Liposomal Amphotericin B or Amphotericin lipid complex, if available; prolonged infusion over 2–3hours through a central venous catheter or PICC and closely monitoring KFT and electrolytes

o Reconstitute in water for injection, and dilute in 5% dextrose (do not use normal saline/Ringer’s lactate); start full dose from first day; 5 mg/kg/day (10 mg/kg/day in case of CNS involvement)

o Continue till a favourable response is achieved which may take 3-6 weeks following which step down to oral Posaconazole (delayed release tablets, children ≥3 years and adolescents ≤17 years: 5-7 mg/kg/dose twice daily on day 1, followed by 5 to 7 mg/kg/dose daily) or Isavuconazole (not approved below 18 years of age, however if required to be given, the dose for weight >30kg: 200 mg 1 tablet 3 times daily for 2 days followed by 200 mg daily, <30kg: half the dose for >30 kg children) may have to be taken for prolonged period as per advice of pediatrician

Posaconazole should be given as salvage therapy in cases who cannot be given Amphotericin B

o Injection IV

Children <11 years: loading dose: 7-12 mg/kg/dose IV twice on the first day and maintenance dose: 7-12 mg/kg IV once a day, starting on second day (max: 300 mg/dose)

Adolescents: 300 mg IV twice on the first day and maintenance dose 300 mg IV once a day, starting on the second day

o Oral delayed release tablets (100 mg) and Oral Suspension (for infants and smaller children) To be administered with fatty food:

o Oral delayed release tablets : Children 7 to 12 years: initial dose: 200 mg/dose thrice daily; maximum dose: 800 mg/day

Adolescents: 300 mg/dose twice on day 1, followed by 300 mg/dose once daily

o Oral suspension (for infants and children) as syrup in a strength of 40 mg/ml.
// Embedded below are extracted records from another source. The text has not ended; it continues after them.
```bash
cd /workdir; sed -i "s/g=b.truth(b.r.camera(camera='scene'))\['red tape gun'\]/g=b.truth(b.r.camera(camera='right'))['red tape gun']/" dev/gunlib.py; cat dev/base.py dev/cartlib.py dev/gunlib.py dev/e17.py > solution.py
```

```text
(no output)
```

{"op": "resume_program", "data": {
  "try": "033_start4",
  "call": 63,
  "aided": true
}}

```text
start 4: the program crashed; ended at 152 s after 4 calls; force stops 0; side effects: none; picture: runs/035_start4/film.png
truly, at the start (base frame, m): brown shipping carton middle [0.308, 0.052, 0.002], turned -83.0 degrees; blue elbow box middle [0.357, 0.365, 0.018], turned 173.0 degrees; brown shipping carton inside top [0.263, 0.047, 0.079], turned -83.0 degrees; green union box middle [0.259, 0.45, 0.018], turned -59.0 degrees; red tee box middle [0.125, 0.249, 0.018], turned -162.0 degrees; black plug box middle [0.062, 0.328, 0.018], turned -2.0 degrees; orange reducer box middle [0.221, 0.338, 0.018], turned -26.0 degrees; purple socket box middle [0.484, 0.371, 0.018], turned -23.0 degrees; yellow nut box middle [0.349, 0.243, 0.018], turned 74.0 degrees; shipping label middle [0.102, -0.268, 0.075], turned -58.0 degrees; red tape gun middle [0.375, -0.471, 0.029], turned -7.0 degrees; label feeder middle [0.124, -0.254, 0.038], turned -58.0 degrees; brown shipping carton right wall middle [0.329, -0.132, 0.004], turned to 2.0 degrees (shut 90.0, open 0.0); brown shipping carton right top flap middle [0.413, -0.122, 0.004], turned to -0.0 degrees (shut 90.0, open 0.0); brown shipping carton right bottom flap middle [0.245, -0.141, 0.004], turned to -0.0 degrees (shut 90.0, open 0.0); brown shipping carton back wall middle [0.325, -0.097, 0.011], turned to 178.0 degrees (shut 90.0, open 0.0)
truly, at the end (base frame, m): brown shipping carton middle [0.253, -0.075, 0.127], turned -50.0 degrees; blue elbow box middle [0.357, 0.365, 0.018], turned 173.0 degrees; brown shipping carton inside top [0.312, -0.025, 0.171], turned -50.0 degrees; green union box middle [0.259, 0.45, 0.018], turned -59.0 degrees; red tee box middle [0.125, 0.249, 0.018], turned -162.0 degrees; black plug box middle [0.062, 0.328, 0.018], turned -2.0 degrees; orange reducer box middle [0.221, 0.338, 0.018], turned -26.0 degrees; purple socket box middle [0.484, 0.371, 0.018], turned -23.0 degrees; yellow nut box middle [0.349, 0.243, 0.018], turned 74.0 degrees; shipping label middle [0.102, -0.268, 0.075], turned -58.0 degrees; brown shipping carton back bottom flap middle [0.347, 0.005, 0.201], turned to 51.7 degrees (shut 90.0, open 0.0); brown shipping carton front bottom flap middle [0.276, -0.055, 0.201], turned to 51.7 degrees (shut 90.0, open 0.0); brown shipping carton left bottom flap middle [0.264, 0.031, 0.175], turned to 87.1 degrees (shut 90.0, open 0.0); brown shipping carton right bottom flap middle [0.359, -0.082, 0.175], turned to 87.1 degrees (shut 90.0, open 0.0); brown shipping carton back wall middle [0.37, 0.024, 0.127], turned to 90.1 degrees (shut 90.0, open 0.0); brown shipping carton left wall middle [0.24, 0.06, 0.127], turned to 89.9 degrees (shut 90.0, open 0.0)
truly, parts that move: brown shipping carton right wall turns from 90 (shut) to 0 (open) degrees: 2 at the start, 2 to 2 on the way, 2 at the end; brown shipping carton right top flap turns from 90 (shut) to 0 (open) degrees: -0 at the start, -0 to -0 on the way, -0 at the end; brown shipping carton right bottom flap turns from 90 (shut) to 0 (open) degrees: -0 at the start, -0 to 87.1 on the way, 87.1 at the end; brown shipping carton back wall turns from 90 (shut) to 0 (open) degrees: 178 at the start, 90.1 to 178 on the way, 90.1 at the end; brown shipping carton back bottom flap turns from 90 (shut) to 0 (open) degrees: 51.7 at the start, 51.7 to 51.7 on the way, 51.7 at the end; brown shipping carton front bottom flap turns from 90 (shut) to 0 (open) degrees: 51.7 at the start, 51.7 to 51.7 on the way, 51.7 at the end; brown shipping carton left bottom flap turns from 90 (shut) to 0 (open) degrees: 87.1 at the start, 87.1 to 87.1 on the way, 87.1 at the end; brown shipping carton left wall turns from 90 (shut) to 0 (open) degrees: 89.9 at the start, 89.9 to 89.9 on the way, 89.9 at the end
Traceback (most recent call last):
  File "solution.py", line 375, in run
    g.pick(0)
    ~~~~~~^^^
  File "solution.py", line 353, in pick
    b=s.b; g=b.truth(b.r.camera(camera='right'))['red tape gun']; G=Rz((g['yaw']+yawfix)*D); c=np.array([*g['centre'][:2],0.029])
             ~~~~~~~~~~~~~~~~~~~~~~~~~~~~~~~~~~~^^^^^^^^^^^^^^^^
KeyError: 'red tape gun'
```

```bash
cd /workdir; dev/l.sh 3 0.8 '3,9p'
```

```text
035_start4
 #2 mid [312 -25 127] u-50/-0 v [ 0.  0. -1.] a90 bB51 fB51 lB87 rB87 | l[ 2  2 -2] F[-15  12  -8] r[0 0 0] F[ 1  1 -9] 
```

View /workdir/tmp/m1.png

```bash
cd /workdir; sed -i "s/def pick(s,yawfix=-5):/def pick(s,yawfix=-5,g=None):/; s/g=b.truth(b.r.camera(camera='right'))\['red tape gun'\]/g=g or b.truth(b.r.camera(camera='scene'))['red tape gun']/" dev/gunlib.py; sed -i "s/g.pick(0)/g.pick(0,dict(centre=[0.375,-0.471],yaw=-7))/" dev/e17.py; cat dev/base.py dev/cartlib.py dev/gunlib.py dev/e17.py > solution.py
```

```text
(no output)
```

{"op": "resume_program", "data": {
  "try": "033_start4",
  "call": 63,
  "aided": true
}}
The recommended dose for children with body weight <34 kg is 4.5 to 6 mg/kg/dose 4 times daily; maximum dose 800 mg/day. For those children and adolescents with body weights >34 kg the dose is 200 mg/dose 3 times daily (maximum 200 mg 4 times a day)

Treatment has to be continued until resolution of clinical signs and symptoms as well as radiological
signs of active disease; and may have to be given for quite a long period of time.